The news came just as we were closing the issue, too late to change any pages other than this one: George Wein, a man who belongs on the short list of jazz history’s most important figures, the man who created the modern music festival as we know it, passed away in his sleep on Monday, September 13, in his Manhattan home. He was 95.
By the time you read this, you’ll probably have already seen numerous obituaries and tributes to George, full of telling details and amusing anecdotes. I can’t compete with any of them. I never even met the man. And yet I feel as though I knew him well. In many ways, he could have been my father.
Hear me out on this. George was born and raised in Massachusetts and talked like it. Same for my dad. They were born less than a year apart. George played the piano and loved jazz. So did my dad. George served in World War II and then went to Boston University, as my dad did. In his later years, George liked to wear an Irish plaid cap; my dad had remarkably similar taste in haberdashery.
When George moved his Storyville club to Boston’s Kenmore Square in 1950, my dad became a regular patron.

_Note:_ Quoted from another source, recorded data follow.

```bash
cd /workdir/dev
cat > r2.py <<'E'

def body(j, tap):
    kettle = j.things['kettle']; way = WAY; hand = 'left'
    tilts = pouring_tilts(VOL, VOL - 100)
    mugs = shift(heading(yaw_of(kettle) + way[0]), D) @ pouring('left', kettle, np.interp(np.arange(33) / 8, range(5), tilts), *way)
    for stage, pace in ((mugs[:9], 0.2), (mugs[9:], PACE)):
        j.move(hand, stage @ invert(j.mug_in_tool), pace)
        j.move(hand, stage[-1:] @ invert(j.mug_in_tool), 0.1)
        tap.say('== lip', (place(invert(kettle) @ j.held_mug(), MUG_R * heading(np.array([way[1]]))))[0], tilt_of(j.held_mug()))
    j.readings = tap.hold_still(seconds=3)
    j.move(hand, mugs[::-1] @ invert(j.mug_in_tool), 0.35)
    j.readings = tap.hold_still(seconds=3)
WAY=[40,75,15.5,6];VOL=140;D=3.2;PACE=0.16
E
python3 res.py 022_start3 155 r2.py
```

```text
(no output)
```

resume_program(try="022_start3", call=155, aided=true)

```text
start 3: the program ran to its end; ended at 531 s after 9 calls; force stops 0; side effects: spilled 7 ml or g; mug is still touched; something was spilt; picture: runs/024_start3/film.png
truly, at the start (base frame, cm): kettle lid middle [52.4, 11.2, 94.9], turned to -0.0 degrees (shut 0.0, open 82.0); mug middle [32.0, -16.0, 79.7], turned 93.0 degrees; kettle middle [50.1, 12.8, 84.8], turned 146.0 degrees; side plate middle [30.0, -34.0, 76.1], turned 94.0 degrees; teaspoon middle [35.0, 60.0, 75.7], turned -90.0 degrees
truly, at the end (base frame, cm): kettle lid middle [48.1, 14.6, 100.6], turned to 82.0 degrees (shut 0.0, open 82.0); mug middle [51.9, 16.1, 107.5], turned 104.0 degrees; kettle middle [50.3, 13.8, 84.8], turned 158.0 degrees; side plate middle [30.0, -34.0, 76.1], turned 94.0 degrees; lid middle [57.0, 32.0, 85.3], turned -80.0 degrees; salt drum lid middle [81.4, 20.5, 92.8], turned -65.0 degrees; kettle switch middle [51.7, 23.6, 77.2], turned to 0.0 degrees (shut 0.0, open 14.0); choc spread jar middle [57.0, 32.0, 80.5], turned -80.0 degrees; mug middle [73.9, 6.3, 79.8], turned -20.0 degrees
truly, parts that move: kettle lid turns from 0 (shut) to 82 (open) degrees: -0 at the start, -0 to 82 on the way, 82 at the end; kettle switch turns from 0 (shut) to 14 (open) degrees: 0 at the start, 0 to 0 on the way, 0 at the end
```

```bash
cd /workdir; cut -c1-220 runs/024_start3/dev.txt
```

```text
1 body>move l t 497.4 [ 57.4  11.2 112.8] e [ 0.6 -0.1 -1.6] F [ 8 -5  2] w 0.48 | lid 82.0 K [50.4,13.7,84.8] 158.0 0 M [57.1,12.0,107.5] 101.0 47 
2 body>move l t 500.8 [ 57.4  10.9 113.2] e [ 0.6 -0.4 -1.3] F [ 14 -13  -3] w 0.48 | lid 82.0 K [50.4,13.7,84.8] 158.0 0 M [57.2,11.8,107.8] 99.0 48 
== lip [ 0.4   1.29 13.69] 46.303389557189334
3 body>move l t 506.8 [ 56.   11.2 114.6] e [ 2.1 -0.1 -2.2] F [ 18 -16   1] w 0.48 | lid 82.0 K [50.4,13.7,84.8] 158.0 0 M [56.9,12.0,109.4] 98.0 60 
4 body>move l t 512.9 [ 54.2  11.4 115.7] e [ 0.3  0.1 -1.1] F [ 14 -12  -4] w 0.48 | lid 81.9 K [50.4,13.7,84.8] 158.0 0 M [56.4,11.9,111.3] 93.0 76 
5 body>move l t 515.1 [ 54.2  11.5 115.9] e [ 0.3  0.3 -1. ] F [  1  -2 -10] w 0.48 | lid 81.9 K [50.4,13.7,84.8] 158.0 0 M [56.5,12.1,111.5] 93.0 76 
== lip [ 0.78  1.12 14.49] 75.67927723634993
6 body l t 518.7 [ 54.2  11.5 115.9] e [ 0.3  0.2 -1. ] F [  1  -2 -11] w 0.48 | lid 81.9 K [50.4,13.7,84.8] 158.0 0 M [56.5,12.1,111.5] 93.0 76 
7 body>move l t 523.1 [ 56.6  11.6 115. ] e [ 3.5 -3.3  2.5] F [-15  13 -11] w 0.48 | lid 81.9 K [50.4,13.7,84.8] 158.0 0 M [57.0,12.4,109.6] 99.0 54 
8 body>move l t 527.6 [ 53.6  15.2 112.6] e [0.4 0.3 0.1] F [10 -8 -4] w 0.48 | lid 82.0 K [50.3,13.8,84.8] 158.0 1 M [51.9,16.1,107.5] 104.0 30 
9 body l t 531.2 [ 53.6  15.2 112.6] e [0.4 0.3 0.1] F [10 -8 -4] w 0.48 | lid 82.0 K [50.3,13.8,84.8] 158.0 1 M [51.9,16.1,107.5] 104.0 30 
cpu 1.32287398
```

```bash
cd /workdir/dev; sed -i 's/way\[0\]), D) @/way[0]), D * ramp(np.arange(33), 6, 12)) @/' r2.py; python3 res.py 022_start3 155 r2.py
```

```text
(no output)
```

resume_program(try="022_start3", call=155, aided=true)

Like George, he’d hung out on 52nd Street in New York after the war, and he was thrilled that he could find a similar ambience right down the street from Fenway Park on the ground floor of the Hotel Buckminster. In 1954, George put on a jazz festival in Newport, Rhode Island, and my dad was there too. In my youth I heard many a story of Newport in the ’50s: Brubeck and Mulligan, Monk and Miles, and Paul Gonsalves’ 27 choruses on “Diminuendo and Crescendo in Blue.”
At this point, the paths diverged. My dad became a newspaperman, while George’s career as an impresario gradually took on the weight of legend. Even in a much-diminished role, he continued to pursue his Newport dream well into the 21st century. Dad wasn’t watching anymore; he passed away in March 2004.
I’ve previously noted that, given where and how I grew up, it was strange that I never went to the Newport Jazz Festival until I was in my forties and editor of this magazine. But today, in the wake of George’s passing, I can’t help noting that my first time at Newport was his last. Was it luck or fate or mere coincidence? All I know is that I watched him give his final public performance as a pianist, with Christian McBride and Jon Faddis providing loving support, that I saw him whizzing around Fort Adams in the golf cart labeled “The Wein Machine,” that I noted that familiar-looking cap on his head, and that I felt I was back among family.
On behalf of myself and my father and every person who has benefited from George Wein’s invaluable contributions to the world, all I can say now is: Thank you.